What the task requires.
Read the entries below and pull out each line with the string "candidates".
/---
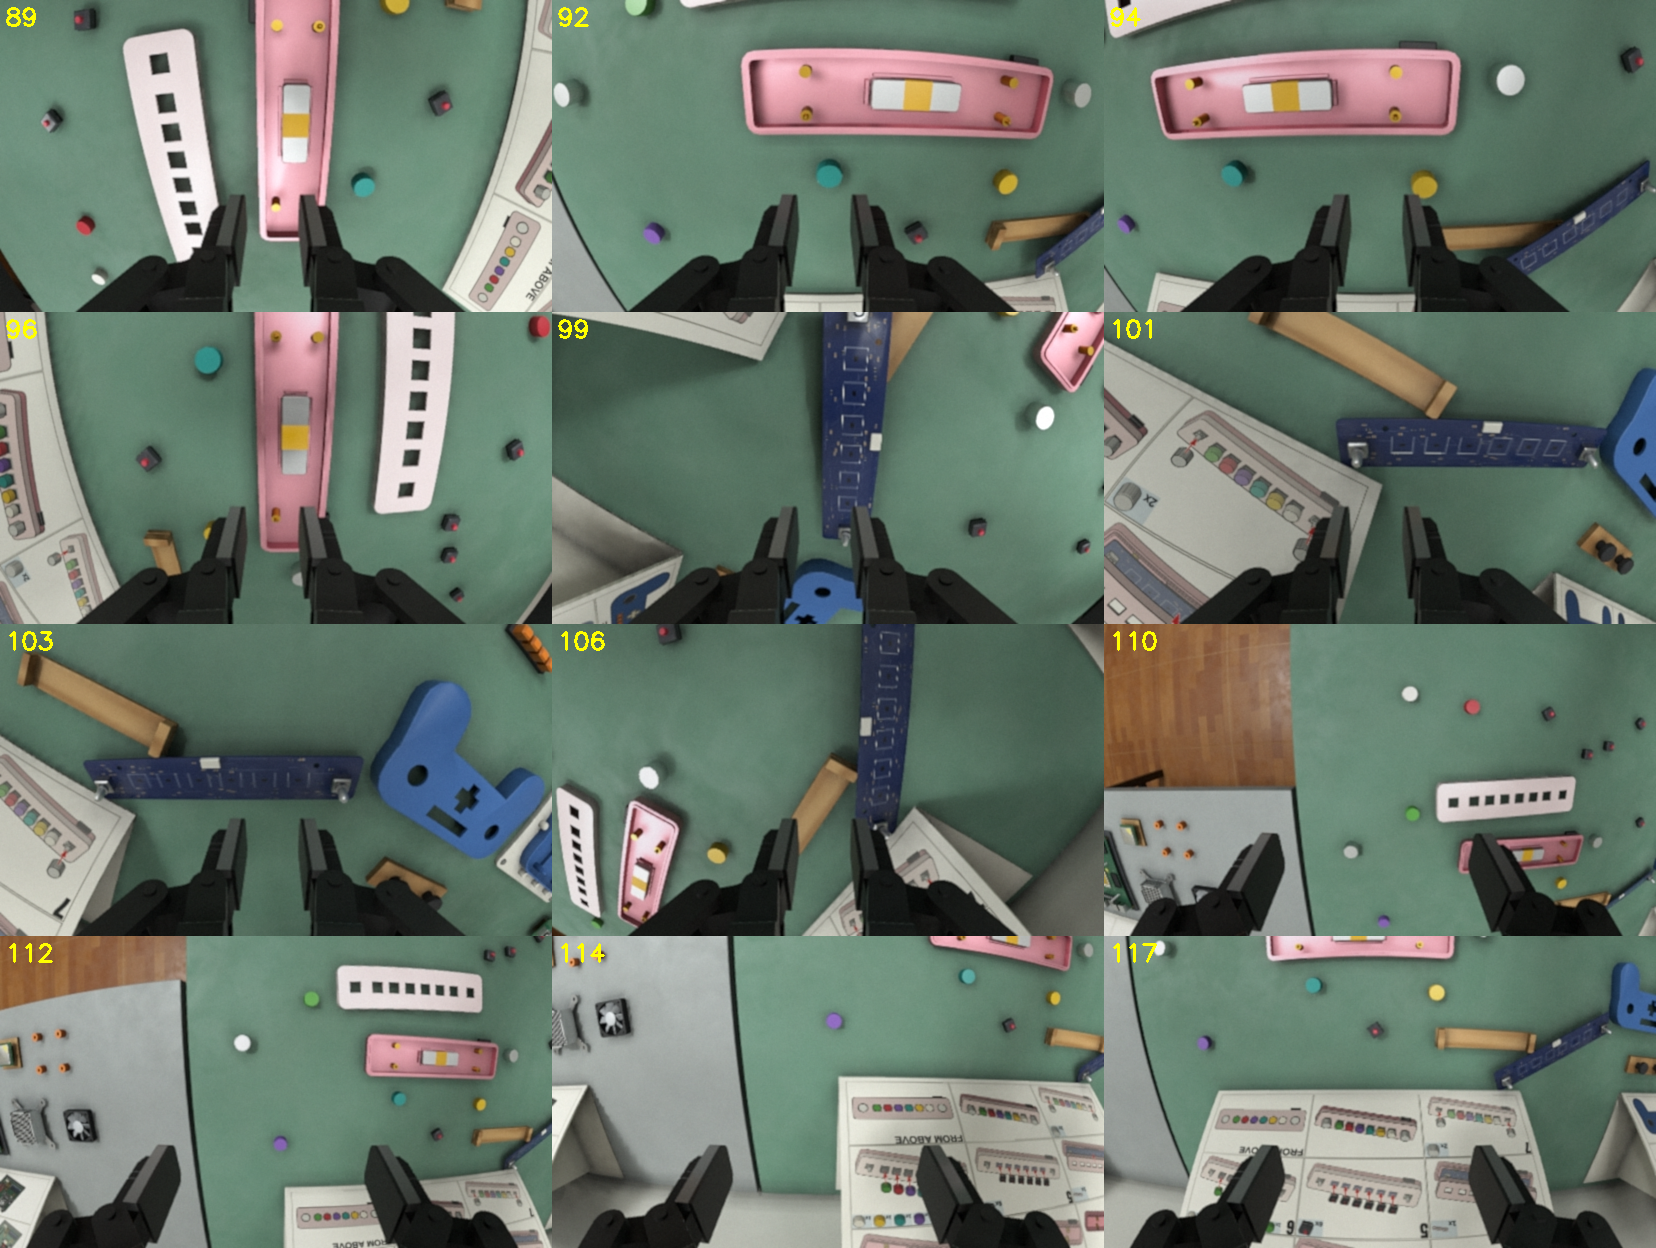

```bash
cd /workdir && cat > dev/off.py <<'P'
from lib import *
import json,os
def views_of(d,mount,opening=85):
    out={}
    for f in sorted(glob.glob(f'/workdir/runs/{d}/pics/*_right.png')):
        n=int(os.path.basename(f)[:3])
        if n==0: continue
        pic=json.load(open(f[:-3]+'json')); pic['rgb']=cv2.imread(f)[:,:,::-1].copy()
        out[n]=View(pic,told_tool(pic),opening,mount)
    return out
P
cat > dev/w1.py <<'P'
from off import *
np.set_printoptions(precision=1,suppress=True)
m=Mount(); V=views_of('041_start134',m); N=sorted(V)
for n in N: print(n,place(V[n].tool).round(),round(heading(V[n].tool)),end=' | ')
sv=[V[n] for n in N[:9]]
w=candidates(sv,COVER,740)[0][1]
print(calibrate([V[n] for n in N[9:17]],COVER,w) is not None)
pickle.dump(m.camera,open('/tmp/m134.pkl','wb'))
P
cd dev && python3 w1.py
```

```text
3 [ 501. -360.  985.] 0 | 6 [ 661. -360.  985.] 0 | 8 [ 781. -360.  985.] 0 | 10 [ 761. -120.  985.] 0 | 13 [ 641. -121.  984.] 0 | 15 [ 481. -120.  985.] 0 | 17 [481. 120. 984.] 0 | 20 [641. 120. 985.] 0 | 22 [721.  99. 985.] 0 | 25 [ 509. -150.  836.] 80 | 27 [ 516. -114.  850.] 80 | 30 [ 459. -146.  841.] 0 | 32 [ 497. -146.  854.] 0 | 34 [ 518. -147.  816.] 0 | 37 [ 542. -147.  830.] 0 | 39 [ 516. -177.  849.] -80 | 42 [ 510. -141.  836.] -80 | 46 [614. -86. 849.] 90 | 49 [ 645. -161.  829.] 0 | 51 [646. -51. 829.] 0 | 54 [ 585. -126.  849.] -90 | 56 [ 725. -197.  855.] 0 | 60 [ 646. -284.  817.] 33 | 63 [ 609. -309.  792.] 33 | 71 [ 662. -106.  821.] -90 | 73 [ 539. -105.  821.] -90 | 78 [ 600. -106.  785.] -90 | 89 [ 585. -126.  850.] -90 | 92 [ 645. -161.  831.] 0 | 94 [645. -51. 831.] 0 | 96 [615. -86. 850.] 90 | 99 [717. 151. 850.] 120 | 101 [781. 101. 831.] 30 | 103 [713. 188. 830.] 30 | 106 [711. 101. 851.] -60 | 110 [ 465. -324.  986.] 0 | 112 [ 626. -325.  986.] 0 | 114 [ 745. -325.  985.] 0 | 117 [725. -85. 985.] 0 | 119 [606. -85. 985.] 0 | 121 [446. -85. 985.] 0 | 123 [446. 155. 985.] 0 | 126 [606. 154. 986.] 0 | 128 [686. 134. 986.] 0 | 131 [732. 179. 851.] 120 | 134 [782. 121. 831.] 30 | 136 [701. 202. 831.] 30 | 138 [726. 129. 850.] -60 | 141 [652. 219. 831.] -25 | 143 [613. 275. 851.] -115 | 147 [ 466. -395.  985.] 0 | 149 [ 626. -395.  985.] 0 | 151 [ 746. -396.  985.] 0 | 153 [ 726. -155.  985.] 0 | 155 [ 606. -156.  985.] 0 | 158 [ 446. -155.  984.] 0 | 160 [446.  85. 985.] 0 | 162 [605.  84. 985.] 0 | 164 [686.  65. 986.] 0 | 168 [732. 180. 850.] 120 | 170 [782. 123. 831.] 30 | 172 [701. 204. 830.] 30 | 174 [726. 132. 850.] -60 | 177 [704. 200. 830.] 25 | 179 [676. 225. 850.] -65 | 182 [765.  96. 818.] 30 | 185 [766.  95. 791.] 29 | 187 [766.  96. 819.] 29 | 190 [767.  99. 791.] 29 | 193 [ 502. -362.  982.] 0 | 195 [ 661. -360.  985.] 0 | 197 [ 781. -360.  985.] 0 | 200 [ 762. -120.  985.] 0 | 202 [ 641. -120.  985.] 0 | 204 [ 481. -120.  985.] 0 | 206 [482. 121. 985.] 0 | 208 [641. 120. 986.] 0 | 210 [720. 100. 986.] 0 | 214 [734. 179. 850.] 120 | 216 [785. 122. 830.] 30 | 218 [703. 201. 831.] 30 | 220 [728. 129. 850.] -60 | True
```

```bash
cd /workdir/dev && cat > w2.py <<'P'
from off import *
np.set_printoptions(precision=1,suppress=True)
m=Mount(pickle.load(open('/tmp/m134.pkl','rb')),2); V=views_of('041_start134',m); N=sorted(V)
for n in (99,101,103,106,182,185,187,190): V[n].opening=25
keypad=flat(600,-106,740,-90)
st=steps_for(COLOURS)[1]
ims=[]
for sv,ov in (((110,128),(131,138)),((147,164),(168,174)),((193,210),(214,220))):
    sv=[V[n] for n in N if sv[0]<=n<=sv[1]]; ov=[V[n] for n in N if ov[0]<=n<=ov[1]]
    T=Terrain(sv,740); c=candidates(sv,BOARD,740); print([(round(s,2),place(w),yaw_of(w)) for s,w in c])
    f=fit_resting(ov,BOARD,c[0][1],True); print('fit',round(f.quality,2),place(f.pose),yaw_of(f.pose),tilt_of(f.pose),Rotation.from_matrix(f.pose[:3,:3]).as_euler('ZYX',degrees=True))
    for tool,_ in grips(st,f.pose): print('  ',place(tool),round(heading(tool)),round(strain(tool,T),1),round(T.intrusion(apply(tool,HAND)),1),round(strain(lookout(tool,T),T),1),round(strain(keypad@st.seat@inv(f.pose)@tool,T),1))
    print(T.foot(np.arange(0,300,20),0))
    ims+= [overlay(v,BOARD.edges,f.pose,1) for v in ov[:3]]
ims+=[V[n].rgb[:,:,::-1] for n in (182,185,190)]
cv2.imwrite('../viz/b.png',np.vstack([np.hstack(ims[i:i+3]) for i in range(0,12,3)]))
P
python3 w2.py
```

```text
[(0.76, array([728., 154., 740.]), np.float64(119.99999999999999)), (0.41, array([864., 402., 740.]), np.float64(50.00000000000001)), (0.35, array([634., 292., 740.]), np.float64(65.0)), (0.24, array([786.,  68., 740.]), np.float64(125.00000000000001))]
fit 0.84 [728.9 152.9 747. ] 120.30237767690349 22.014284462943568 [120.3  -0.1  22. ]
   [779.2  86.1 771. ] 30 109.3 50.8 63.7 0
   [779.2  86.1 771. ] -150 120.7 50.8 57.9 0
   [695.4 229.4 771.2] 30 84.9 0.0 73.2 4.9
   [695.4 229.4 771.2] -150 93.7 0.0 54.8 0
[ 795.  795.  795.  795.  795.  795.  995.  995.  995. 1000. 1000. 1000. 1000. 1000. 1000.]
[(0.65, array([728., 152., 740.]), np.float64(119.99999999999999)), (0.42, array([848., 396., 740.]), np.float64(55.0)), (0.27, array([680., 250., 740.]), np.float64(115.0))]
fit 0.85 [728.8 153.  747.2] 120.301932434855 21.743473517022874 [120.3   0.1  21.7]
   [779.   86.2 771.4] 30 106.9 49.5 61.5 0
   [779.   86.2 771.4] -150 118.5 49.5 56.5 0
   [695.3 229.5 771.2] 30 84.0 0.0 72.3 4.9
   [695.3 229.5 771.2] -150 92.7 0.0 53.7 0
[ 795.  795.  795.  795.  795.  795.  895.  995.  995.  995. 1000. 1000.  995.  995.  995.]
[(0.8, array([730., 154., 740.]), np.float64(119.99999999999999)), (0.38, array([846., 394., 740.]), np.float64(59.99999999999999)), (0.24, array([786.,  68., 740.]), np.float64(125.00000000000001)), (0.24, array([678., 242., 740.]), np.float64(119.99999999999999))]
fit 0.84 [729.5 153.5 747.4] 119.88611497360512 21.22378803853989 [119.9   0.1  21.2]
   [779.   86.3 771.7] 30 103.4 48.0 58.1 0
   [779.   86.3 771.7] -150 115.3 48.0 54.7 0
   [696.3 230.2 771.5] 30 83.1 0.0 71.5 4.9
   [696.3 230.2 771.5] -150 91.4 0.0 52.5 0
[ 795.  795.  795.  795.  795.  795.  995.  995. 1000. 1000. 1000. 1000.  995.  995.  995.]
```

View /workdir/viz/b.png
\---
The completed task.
w=candidates(sv,COVER,740)[0][1]
    T=Terrain(sv,740); c=candidates(sv,BOARD,740); print([(round(s,2),place(w),yaw_of(w)) for s,w in c])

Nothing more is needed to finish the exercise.